While you may know her from smiling ear-to-ear, grooving on stage with Marco Benevento, Karina Rykman is one of the most dynamic bass players to grace the stage today in her own right. With a burgeoning solo career on the horizon and a slew of virtual and in-person gigs throughout the pandemic, the bassist picked as one of Live For Live Music‘s breakout artists of 2019 won’t let anything slow her down. L4LM got to talk to Rykman about how she has been keeping busy during these wild times.

Live For Live Music: 2020 has been very challenging for musicians. At the beginning of the year, you—and many other musicians—had so many plans to tour. You always look on the bright side of things, and I know you have had an opportunity to stream through social media and a number of socially-distant shows. What are some positive moments you’ve had in the past few months?

Karina Rykman: It’s certainly been an adjustment for everyone, but of course very much so for touring musicians who had grown accustomed to the rollercoaster of life on and off the road.
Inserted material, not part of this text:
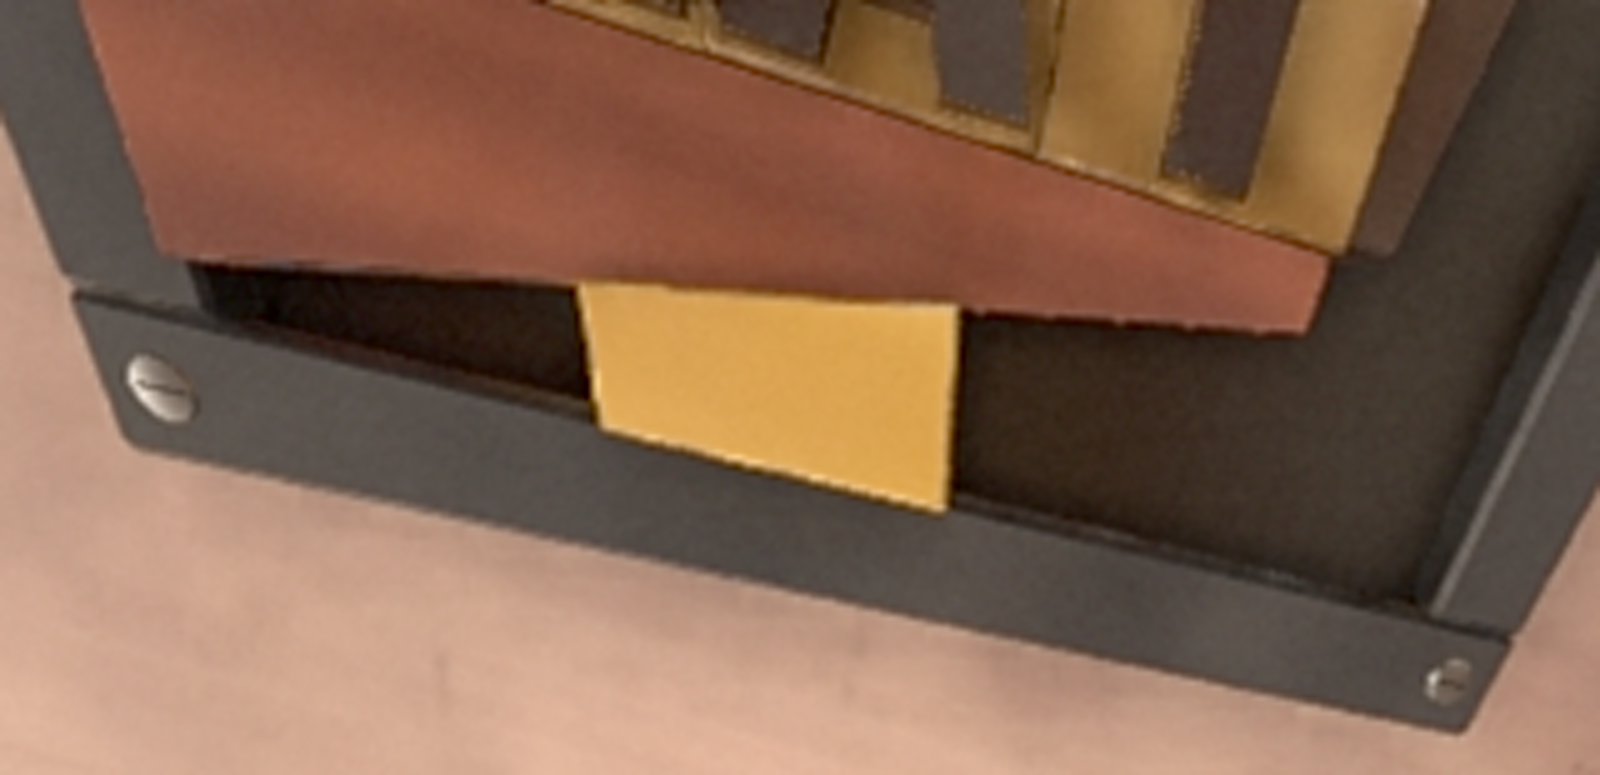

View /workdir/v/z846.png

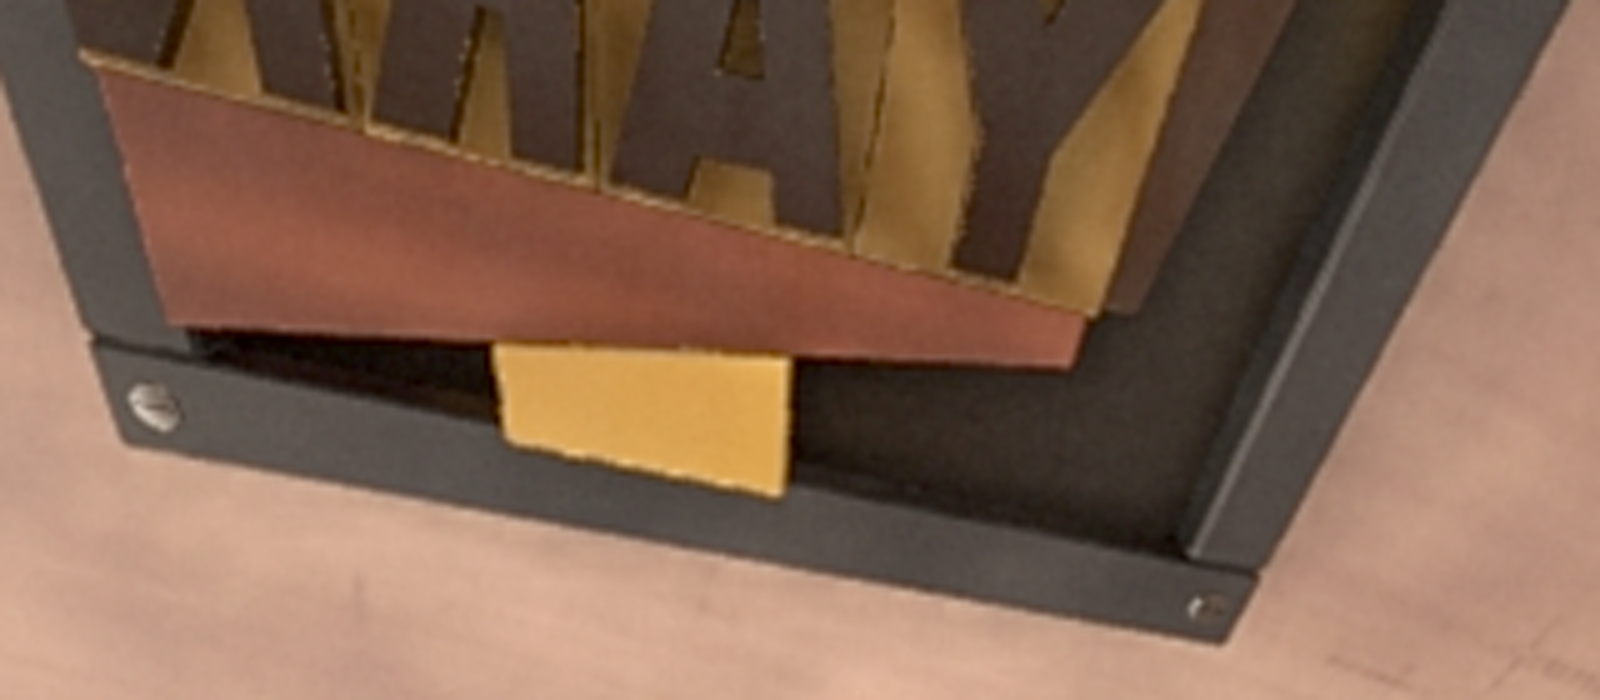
I was very lucky this summer and did about 12 private, tiny backyard gigs around the Northeast—just purely from fans reaching out and asking “what would it take for your band to set up and play on my deck for 90 minutes?” and then we’d take it from there! Had some amazing, very safe, very fun experiences playing with my band in that format. That has since dried up cause it’s too cold these days, but I look back on the 2nd half of the summer and I’m so grateful that I got to play the way I did.

Live For Live Music: Let’s talk about bass players. Who were your influences when you got started and now? Who are some players that people may not know about that they should?

Karina Rykman: When I first started I was really into Geezer Butler, Cliff Burton, Bootsy [Collins], Geddy Lee, Les Claypool, [John Paul Jones], etc, etc. Recently I’ve dug more into James Jamerson, Larry Graham, Carol Kaye, and Thundercat of course. I love the guy from Royal BloodMike Kerr. I think he should be a household name. His tone and his attack/articulation are just ridiculous. And he’s a great model for fuzz playing, as that’s something I do a lot of.

Live For Live Music: Going into 2021, where do you see the live music industry moving forward with shows so everyone feels safe and is able to enjoy shows?

Karina Rykman: That’s the million-dollar question these days, isn’t it? I mean I think the pod shows and the drive-ins are awesome, and if there’s any industry that’s able to get creative when the going gets tough, it’s ours. I’m hopeful, though certainly cautiously, that things will get better and we will slowly but surely be able to increase capacity and get closer and closer to what a show used to look and feel like.

Live For Live Music: Eighth grade is when you first picked up an acoustic guitar. What are the top three moments thus far in your bright career?

Karina Rykman: Oh man, that’s tough! In no particular order, number one has to be my first weekend run with Marco—April 2016. I couldn’t even believe it. I still can’t. The last show of that run was at Music Hall Of Williamsburg and I had my parents and all my friends there in the green room just celebrating like crazy after the gig. So memorable, so special. And that really jump-started everything for me. Number two slot would probably go to my band opening for Khruangbin at The Capitol Theatre—one of my favorite bands right now on a stage I’ve dreamed of playing. So cool. And yes, you guessed it, number three is the 4.5 minutes that I jammed with Phish at soundcheck at MSG. I got to play with my favorite band at the world’s most famous arena. Like, what? Just completely surreal, an actual dream come true—I’ve had that exact dream before many, many times—and something that gives me goosebumps every time I realize that it actually happened.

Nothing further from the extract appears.